Fig. 1 shows a result obtained with papain, in which the immune complex was incubated for 30 min at 37 ° C and various enzyme concentrations. The reference concentration of the C1q was 2000 ng / ml. Four parallel tests were carried out for each measured value. The mean values of the determined C1q concentration are shown as diamond-shaped symbols with the associated standard deviation. The standard deviation could no longer be represented graphically for symbols without error bars.

In FIG. 2, the values obtained for enzyme amounts between 10 and 100 ng / ml are plotted reciprocally to the representation in FIG. 1. This diagram shows the papain concentration that leads to halving the C1q binding capacity (half-effect concentration).

In FIGS. 3 and 4 the results obtained with trypsin in a manner analogous to Fig. 1 and 2.. The incubation time with trypsin was 120 min at 37 ° C. Each measured value represents the result of 4 parallel tests.

Table 3 contains a compilation of the Enzyme concentrations required to halve the C1q binding ability in the experiments described above were needed.  

Table 3

The minimum and maximum values found are in brackets specified.

As control attempts to ensure that the effect caused by trypsin or papain on the binding ability of immune complexes for C1q is not due to unspecific proteolytic degradation of proteins from the incubation batch, experiments were carried out in which the addition of the proteolytic enzymes to the incubation batch only after it had taken place C1q was bound to the immune complex. In these incubation approaches, no changes in the amount of C1q bound to the immune complex with enzyme amounts of the half-value concentration and the same incubation period were observed.

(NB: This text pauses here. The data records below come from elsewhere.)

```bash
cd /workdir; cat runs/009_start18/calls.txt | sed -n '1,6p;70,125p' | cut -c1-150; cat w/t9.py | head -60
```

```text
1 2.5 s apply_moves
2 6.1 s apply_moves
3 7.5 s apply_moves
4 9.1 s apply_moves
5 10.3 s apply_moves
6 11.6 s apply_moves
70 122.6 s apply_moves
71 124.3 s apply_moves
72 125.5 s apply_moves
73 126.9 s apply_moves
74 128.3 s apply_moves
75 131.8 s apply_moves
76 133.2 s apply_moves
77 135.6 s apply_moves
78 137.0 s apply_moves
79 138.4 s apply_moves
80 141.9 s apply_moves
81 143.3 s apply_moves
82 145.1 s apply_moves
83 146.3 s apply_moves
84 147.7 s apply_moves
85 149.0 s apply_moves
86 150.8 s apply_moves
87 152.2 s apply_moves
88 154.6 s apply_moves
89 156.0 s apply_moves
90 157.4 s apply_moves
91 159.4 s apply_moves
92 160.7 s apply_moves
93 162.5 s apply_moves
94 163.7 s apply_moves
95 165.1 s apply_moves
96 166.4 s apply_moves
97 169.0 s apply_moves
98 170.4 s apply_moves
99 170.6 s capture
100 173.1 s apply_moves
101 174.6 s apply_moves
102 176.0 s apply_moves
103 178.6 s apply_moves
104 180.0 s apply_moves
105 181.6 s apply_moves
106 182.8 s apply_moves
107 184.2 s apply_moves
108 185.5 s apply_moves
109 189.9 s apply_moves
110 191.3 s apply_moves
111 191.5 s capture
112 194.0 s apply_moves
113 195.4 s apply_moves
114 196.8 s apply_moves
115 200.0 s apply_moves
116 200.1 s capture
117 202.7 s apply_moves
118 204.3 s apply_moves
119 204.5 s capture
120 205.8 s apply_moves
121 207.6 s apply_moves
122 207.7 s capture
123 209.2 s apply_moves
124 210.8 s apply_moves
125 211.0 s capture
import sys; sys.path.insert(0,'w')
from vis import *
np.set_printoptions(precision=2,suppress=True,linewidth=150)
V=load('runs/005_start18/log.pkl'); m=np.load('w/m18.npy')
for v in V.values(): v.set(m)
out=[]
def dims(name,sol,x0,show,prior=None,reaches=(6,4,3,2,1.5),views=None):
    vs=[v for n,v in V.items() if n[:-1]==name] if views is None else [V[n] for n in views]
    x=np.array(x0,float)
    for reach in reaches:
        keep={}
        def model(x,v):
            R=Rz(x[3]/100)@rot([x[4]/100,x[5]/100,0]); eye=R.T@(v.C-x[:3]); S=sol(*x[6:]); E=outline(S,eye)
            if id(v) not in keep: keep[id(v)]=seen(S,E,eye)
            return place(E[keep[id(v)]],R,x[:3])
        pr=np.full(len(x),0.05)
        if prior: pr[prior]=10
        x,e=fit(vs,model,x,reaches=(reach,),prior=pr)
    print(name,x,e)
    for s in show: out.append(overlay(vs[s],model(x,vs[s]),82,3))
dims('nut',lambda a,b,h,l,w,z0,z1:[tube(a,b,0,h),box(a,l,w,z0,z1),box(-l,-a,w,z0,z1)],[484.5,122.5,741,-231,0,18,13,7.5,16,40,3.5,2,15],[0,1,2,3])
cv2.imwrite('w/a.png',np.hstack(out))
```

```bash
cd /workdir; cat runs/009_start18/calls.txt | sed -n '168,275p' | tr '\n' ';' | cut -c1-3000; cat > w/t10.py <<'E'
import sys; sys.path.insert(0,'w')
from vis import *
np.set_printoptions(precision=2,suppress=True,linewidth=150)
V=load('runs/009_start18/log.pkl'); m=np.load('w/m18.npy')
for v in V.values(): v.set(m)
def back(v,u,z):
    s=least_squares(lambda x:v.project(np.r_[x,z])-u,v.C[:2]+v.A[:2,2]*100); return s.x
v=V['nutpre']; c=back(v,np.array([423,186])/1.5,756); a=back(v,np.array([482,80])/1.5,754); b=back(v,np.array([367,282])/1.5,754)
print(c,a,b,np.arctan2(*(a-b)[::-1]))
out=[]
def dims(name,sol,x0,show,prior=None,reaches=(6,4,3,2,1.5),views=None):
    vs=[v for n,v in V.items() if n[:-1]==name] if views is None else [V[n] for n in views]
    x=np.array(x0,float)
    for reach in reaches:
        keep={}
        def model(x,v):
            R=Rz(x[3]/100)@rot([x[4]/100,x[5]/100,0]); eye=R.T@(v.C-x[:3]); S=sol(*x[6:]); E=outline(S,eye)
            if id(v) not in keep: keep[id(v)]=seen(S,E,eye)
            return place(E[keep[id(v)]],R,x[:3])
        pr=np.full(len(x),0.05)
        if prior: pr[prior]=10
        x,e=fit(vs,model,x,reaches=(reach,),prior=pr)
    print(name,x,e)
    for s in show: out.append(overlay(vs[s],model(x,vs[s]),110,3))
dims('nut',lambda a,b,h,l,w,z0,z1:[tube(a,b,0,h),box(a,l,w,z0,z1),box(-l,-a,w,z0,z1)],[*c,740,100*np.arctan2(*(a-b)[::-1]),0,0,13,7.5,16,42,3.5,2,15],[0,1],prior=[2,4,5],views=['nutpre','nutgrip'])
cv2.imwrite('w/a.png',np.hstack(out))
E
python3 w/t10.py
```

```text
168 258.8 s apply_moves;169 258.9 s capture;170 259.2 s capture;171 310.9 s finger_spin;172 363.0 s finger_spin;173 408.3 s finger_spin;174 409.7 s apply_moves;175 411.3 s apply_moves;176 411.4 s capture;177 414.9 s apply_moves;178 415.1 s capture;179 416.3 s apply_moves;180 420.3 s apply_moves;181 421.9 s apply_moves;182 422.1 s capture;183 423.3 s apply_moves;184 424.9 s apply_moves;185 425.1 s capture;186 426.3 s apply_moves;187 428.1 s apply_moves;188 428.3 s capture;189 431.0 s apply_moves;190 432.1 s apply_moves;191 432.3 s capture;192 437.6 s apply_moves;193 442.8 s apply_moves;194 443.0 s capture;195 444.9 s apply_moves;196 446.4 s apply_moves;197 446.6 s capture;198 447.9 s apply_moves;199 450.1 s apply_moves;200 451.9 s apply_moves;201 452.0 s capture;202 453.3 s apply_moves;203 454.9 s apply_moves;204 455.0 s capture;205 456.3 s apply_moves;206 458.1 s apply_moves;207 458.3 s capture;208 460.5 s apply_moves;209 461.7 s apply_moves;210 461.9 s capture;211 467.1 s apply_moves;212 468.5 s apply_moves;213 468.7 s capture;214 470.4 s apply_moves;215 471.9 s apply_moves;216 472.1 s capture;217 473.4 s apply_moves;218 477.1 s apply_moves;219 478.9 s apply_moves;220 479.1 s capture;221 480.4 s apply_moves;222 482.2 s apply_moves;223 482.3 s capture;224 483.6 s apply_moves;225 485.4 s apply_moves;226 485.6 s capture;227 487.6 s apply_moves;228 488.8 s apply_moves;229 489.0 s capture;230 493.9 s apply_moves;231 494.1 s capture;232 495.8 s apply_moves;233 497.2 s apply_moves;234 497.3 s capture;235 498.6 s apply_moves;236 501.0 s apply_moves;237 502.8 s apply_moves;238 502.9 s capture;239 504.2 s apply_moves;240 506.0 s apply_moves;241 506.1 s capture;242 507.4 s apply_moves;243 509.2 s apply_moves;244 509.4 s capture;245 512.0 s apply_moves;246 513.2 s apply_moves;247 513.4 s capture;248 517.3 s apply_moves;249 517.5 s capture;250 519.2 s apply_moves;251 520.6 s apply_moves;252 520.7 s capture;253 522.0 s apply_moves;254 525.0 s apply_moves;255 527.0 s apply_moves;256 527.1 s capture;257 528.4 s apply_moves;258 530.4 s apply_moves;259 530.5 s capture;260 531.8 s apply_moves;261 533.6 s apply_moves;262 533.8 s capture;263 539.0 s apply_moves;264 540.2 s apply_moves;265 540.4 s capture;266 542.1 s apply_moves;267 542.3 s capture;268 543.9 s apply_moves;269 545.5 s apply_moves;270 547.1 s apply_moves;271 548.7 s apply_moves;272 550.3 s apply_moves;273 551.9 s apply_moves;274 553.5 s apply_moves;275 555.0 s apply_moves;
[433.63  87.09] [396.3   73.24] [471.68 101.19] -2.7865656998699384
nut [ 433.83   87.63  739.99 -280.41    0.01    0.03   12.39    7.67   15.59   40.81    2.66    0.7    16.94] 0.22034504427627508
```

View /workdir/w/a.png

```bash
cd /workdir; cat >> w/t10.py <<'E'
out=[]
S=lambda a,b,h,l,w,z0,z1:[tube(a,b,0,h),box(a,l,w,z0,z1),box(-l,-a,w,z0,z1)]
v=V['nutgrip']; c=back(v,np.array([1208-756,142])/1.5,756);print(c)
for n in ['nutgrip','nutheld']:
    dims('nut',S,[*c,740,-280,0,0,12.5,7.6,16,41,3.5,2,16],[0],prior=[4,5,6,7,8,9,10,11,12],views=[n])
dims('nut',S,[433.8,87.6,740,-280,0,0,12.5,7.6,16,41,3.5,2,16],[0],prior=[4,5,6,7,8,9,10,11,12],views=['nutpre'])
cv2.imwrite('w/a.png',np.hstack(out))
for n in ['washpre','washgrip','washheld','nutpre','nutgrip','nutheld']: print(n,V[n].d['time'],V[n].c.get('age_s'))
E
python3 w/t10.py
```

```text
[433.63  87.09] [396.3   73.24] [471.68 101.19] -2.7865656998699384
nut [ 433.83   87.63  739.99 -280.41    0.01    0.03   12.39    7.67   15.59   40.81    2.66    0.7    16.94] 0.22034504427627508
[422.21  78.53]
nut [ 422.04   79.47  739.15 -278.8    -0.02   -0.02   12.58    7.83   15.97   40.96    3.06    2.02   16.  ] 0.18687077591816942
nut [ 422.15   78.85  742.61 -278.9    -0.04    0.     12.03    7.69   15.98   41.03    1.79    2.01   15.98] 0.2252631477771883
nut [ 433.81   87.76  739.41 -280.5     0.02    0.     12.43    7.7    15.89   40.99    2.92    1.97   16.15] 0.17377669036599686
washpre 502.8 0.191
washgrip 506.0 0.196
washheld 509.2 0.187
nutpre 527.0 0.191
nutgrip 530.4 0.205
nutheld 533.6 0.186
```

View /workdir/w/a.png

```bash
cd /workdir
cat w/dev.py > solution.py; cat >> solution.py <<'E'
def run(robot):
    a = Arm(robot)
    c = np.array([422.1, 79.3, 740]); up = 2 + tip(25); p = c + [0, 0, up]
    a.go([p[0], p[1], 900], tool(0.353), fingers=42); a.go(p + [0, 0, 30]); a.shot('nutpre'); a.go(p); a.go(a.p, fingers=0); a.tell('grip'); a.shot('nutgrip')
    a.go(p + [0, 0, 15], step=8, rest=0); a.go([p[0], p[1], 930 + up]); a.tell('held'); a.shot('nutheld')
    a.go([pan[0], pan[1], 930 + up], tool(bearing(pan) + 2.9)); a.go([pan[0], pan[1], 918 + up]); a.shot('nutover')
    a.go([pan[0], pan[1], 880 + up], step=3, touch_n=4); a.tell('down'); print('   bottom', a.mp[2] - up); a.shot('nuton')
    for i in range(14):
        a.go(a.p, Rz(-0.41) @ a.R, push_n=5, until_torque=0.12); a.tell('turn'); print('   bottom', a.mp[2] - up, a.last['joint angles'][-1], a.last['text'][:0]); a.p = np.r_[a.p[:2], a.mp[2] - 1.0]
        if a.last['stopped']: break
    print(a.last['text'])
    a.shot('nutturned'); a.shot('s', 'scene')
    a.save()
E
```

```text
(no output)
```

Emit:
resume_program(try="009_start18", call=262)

This result clearly leads to the conclusion that the proteolytic enzymes used selectively modulate the binding domain for C1q, ie the C _H 2 domain, in such a way that their C1q binding capacity is reduced. The proteolytic enzymes are therefore particularly suitable for the treatment of inflammation reactions mediated with complement.

The modulation of the C _H 2 structure by proteolytic enzymes could also be observed for the membrane-bound proteins CD4 on T lymphocytes or monocytes and CD54 on monocytes. In the cases of the CD4 and CD54 molecules, the action of trypsin leads to a reduction in the receptor epitope density on the cells. Trypsin has a similar effect on the receptor protein CD31 of B cells.

The above-described use of proteolytic enzymes according to the invention thus makes it possible to effectively treat a wide spectrum of the most diverse diseases in whose formation at least one protein with a C _H 2 domain is involved, such as, for example, complement-mediated inflammatory reactions.

Claims (7)

1. Use of at least one proteolytic enzyme for the manufacture of a medicament for the treatment of a disease, the development of which involves at least one protein containing at least one C _H 2 domain. 2. Use according to claim 1, characterized in that as a proteolytic enzyme papain and / or trypsin is used. 3. Use according to claim 2, characterized in that Trypsin is used as the proteolytic enzyme. 4. Use according to claim 2, characterized in that papain is used as the proteolytic enzyme. 5. Use according to one of claims 1 to 4, characterized characterized that a protein of Immunoglobulin superfamily at the onset of the disease is involved. 6. Use according to claim 5, characterized in that an immunoglobulin at the onset of the disease is involved. 7. Use according to claim 6, characterized in that Complement-mediated inflammation can be treated.